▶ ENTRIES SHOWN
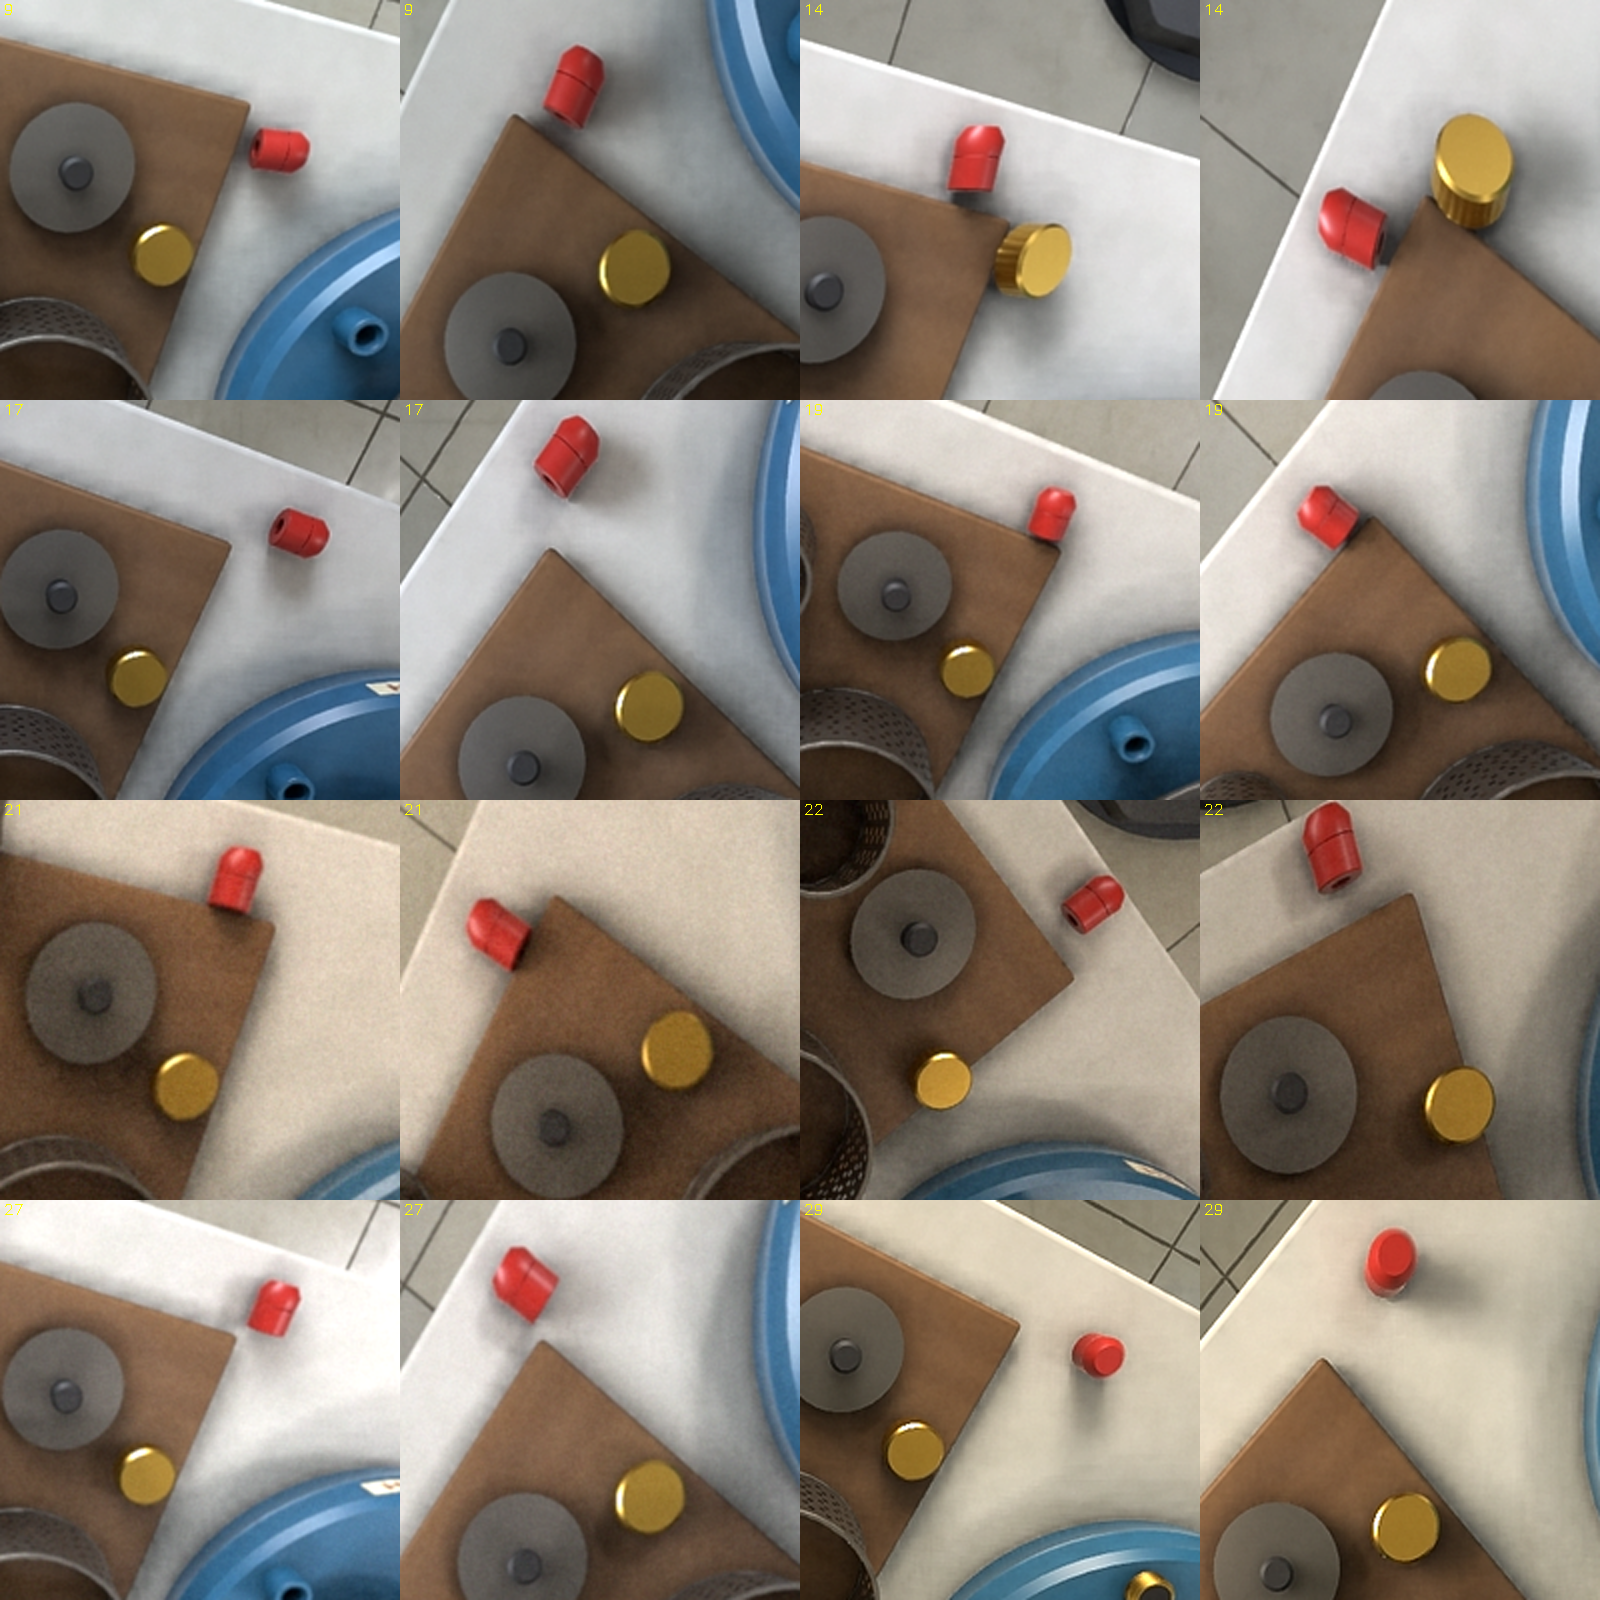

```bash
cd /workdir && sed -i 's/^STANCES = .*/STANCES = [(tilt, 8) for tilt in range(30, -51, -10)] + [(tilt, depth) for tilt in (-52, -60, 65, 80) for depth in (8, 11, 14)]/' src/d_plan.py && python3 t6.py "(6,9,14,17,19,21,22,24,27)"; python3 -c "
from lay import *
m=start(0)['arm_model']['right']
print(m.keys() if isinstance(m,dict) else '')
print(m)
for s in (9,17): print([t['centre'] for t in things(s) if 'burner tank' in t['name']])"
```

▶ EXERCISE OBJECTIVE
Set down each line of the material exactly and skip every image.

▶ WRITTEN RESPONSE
```bash
cd /workdir && sed -i 's/^STANCES = .*/STANCES = [(tilt, 8) for tilt in range(30, -51, -10)] + [(tilt, depth) for tilt in (-52, -60, 65, 80) for depth in (8, 11, 14)]/' src/d_plan.py && python3 t6.py "(6,9,14,17,19,21,22,24,27)"; python3 -c "
from lay import *
m=start(0)['arm_model']['right']
print(m.keys() if isinstance(m,dict) else '')
print(m)
for s in (9,17): print([t['centre'] for t in things(s) if 'burner tank' in t['name']])"
```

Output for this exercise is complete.